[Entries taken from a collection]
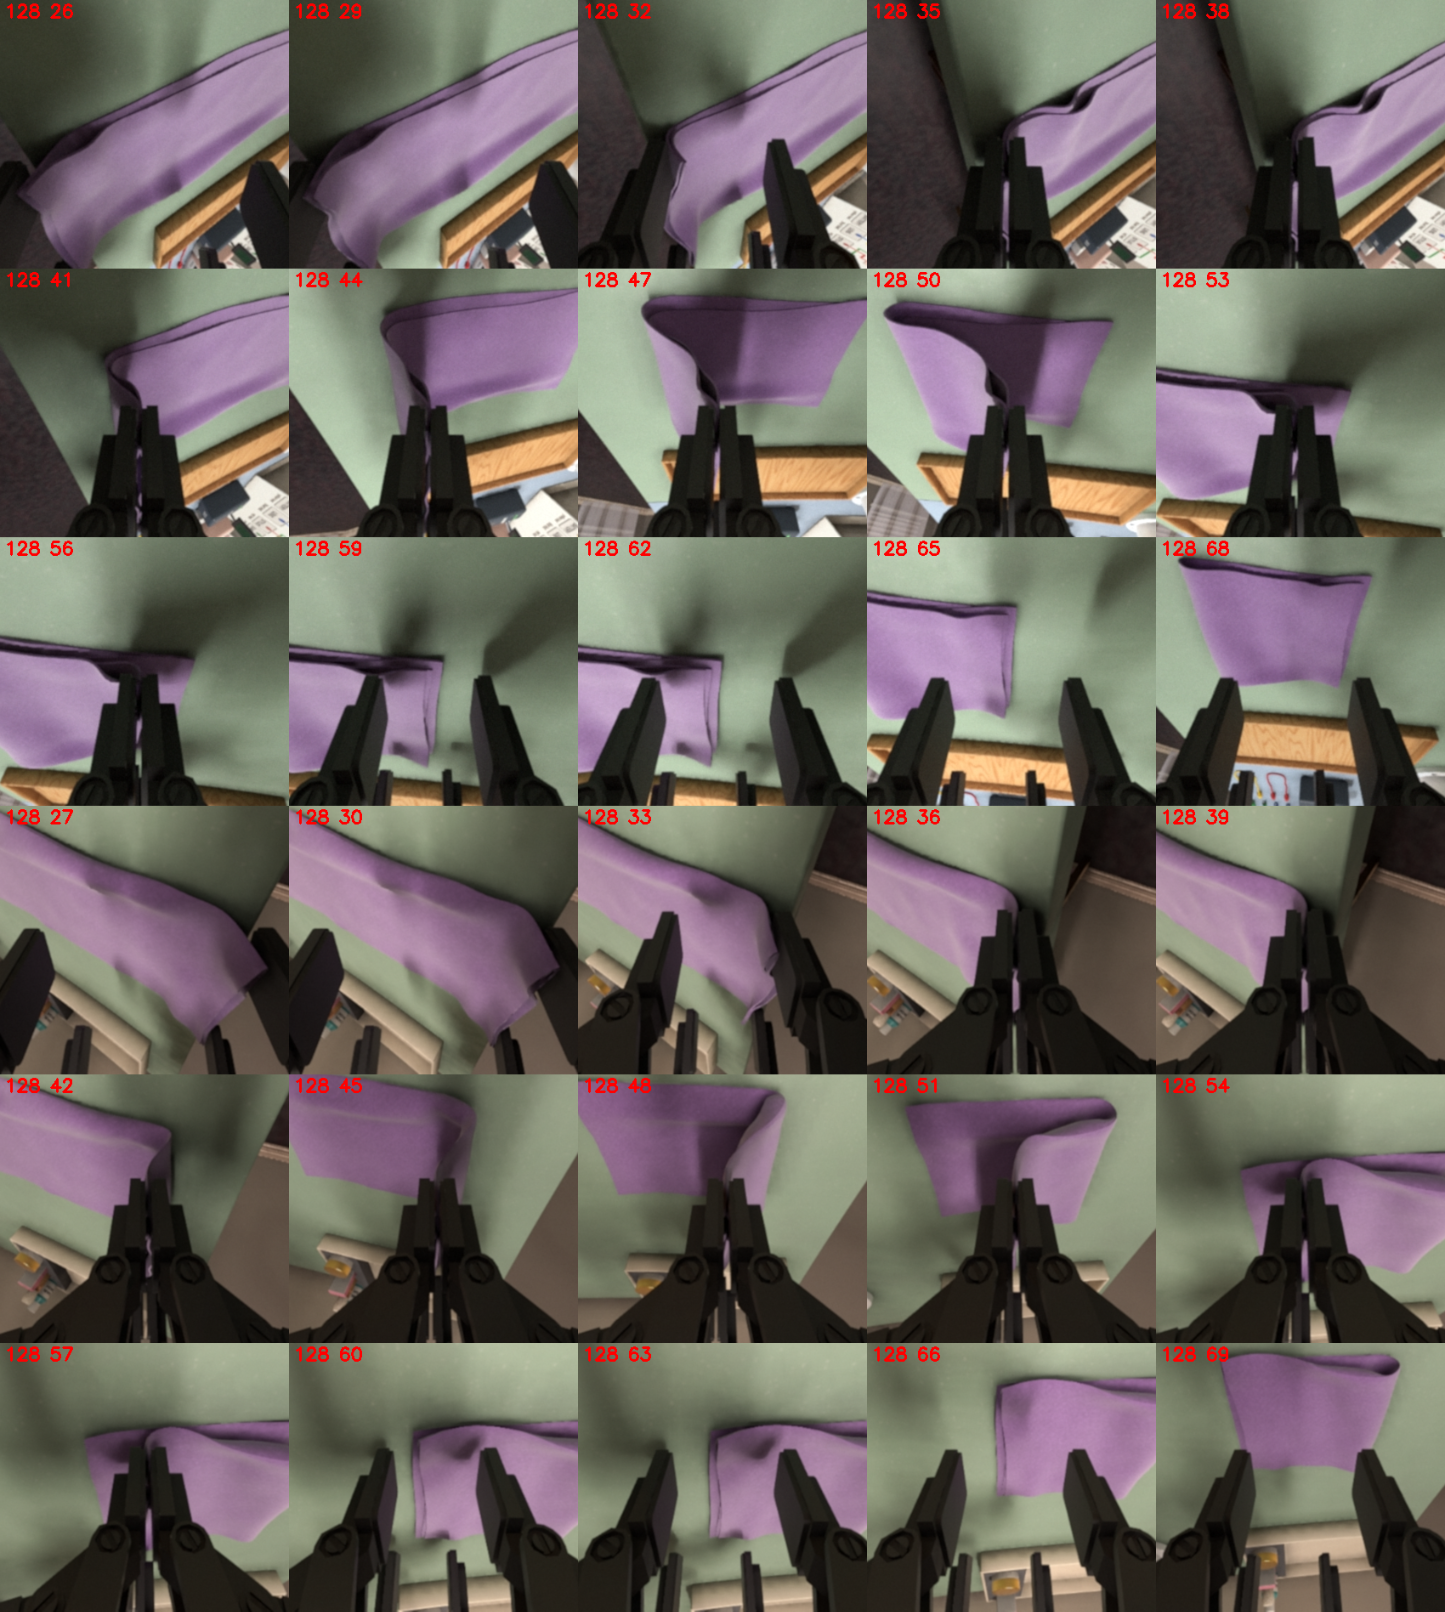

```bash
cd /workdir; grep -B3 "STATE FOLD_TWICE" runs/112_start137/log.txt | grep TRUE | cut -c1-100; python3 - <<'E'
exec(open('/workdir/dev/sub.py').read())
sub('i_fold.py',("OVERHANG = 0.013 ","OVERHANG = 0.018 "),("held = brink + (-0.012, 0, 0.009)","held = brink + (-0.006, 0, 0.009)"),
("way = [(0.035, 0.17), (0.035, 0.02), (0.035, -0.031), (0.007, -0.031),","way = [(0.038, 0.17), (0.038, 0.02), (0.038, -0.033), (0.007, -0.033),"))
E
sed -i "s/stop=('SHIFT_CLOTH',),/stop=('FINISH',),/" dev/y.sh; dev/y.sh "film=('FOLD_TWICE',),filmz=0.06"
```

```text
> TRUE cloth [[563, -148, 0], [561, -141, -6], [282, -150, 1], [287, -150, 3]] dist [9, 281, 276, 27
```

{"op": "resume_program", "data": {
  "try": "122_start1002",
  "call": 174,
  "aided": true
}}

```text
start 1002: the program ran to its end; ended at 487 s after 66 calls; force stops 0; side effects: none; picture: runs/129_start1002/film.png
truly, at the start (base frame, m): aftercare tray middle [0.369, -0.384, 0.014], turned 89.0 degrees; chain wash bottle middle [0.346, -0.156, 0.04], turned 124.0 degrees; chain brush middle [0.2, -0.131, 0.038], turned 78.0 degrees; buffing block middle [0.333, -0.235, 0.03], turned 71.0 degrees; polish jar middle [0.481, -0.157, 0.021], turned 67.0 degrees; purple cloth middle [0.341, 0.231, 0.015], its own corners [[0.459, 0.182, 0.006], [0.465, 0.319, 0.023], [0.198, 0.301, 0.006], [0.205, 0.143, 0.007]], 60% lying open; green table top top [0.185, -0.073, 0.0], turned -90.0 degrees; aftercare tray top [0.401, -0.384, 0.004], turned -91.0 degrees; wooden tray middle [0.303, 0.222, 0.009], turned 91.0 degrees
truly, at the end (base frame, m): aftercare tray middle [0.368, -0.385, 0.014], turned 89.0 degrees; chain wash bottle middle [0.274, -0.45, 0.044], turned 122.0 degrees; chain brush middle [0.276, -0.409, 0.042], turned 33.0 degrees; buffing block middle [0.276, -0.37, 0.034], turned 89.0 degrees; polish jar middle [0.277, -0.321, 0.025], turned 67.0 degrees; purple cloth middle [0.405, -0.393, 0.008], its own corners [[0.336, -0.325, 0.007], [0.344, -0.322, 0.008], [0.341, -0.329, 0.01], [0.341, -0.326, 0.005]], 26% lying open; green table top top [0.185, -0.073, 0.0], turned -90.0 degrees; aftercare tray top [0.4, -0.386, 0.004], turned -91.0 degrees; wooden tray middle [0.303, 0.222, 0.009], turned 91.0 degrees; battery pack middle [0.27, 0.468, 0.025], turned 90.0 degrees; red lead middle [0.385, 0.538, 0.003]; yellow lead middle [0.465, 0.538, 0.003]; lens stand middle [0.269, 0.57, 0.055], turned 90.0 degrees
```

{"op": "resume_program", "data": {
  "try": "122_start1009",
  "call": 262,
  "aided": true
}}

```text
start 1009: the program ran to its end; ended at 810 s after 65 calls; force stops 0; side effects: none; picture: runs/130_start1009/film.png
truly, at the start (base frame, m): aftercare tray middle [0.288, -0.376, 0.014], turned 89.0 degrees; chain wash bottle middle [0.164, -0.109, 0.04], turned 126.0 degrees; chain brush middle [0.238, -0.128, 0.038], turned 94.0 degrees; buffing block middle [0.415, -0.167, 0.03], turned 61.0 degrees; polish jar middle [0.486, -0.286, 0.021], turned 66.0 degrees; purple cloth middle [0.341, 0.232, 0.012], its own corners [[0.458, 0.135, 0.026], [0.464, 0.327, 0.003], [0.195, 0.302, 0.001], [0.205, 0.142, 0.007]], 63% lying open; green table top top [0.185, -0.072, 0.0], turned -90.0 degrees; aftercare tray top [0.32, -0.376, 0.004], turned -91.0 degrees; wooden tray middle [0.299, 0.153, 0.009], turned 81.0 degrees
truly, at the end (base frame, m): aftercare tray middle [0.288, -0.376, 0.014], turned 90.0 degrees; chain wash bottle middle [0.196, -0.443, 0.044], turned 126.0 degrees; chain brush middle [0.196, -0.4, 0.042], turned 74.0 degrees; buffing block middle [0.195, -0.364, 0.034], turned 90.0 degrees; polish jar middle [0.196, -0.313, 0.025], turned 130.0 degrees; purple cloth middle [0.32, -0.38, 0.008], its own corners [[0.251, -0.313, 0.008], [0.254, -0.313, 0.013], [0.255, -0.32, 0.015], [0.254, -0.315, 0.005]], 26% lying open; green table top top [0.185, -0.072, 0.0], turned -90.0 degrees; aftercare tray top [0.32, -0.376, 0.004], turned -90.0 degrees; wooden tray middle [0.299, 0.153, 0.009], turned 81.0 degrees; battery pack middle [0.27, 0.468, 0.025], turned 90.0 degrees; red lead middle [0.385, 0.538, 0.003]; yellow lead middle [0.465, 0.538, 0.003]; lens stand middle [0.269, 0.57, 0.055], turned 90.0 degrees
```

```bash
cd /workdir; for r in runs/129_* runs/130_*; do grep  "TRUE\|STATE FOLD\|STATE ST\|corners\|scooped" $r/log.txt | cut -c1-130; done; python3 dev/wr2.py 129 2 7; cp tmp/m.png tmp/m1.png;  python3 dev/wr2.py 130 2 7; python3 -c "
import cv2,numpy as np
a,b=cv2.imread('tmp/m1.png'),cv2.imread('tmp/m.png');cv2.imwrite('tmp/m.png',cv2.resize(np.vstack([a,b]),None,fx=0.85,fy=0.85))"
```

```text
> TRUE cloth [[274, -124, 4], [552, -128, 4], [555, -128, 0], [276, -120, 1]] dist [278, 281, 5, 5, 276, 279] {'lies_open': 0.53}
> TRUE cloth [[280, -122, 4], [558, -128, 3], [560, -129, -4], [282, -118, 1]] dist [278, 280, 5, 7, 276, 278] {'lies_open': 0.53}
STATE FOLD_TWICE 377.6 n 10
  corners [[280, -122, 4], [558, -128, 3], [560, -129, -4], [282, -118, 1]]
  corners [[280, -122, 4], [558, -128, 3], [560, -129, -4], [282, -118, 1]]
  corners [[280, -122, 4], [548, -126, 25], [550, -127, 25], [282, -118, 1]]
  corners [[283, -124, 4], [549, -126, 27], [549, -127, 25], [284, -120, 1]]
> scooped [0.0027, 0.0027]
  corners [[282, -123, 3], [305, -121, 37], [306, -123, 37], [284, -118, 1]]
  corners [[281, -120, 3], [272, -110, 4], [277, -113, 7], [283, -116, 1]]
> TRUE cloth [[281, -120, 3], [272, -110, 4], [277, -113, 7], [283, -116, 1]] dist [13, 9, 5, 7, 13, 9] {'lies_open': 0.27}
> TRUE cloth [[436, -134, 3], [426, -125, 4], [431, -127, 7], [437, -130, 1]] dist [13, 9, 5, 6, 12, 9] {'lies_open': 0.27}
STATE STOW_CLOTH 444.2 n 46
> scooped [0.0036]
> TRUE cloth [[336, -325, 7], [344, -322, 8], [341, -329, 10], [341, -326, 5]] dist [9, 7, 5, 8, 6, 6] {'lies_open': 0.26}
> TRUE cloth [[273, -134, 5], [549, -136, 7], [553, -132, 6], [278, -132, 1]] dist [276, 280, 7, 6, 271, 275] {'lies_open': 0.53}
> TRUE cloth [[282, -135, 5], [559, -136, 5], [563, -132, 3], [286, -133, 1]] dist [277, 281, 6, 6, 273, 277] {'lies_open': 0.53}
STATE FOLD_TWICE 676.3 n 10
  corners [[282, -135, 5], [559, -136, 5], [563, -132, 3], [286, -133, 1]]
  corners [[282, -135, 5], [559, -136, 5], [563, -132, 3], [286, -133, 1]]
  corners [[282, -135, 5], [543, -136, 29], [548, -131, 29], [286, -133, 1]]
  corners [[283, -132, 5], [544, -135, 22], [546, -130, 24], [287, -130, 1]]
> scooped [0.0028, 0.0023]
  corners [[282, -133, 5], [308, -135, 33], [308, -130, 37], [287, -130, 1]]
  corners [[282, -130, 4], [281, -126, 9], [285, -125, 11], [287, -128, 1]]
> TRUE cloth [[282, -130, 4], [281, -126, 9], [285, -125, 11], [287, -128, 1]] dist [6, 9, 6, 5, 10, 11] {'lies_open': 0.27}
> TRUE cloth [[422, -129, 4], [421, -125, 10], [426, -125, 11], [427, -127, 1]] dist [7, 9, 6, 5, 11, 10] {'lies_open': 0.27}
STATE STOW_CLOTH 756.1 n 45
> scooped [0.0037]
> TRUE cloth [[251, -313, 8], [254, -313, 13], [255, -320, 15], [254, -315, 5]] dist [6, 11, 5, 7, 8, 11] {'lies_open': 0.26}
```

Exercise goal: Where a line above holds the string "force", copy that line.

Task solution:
start 1002: the program ran to its end; ended at 487 s after 66 calls; force stops 0; side effects: none; picture: runs/129_start1002/film.png
start 1009: the program ran to its end; ended at 810 s after 65 calls; force stops 0; side effects: none; picture: runs/130_start1009/film.png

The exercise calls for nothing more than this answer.